I first became aware of Robbie Banfitch's shoestring "found footage" horror film The Outwaters last October when I saw that it was being lined up for a screening at the Lambertville Halloween Film Festival (LHFF). I wasn't able to make it to that screening, but my regional loyalty to a Jersey boy independent and a smattering of cryptic D.I.Y. promotions ensured that the flick would stay pinned to my watchlist.
Even so, I was both surprised and delighted that The Outwaters, which turns out to be a small and rough picture indeed, should be starting out on a limited theatrical run so soon this year, its distribution being handled by Cinedigm Entertainment Group. The early months of 2023 are turning out to be a banner moment for so-called "experimental" horror films, with the Canadian film Skinamarink seeming to dominate word-of-mouth, and Paul Owens' own LandLocked quietly carving its own path from festival to V.O.D. Just as a jadedness and malaise seems to be descending on the cycle of so-called "elevated" horror films that has cornered obsession and enthusiasm about genre cinema for the last decade, here comes a more rugged and unpolished cohort of underground fantasy filmmakers whose works are catching embers of that dying fire.
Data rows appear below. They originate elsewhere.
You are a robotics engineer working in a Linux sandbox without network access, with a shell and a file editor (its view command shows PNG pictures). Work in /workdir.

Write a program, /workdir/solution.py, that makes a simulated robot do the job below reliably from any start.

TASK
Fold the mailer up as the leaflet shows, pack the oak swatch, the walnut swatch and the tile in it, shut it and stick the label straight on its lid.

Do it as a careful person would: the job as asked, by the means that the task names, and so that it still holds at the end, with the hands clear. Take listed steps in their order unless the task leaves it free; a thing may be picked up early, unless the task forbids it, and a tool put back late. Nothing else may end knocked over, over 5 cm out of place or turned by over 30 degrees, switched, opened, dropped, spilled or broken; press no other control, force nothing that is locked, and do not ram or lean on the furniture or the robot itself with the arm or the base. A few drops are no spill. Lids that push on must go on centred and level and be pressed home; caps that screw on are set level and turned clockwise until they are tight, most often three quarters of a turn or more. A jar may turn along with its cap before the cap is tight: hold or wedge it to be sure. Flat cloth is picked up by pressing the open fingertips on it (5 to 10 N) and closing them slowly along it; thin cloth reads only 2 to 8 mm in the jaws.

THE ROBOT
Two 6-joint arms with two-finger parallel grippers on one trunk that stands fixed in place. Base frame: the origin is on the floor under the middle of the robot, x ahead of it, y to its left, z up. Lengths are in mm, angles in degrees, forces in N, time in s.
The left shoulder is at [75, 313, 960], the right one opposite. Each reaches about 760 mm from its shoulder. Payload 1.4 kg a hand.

By and large, these films may be experimental, in some sense, but are really only called "experimental" because our media journalists and critical consensus is either very bad at, or feels professionally obligated to not describe form or interrogate new norms of exhibition, distribution, and mixed media. These films are portrayed as "experimental" because they emphasize atmosphere over explicit content, unconventional and implicit narratives over exposition, and long stretches of uneventful incidences or impressionistic sketches with the camera over action. Which is to say, these films are called "experimental," even though they are not experimental films, just debatably creative ones. An experiment, and an experiment in cinema, should be qualified by unusual rules and controls. The Outwaters, and the emergent D.I.Y. fantasy movement of which it is a part, is defined not by unusual controls, but rather by unusual spontaneity and impertinence of both the narrative and aesthetic kind. These are films defined by a generation of filmmakers enmeshed not in the darkness of the theatrical experience, but rather in the hyper-accelerated unfolding of digital spaces and its dark webs of possibility for artists and storytellers, now "content creators." These "internet brats" are precocious, devoted, obsessed, and increasingly run in an age cohort so young that it would have shocked even the "boy wonders" of Hollywood's golden age. The popularity of a series of horror video shorts uploaded to YouTube called The Backrooms has even resulted in its 17-year-old creator Kane Parsons being tapped by A24 to direct a feature-film adaptation, with principal photography slated to begin when Kane is let out of school for summer vacation. The creative visions of these projects are swamped by the influences of viral "proof-of-concepts" for aspiring visual effects artists like Kane, or jump-scare games, or Creepypasta short fiction passed off as real urban legends to both the impressionable and willfully gullible alike.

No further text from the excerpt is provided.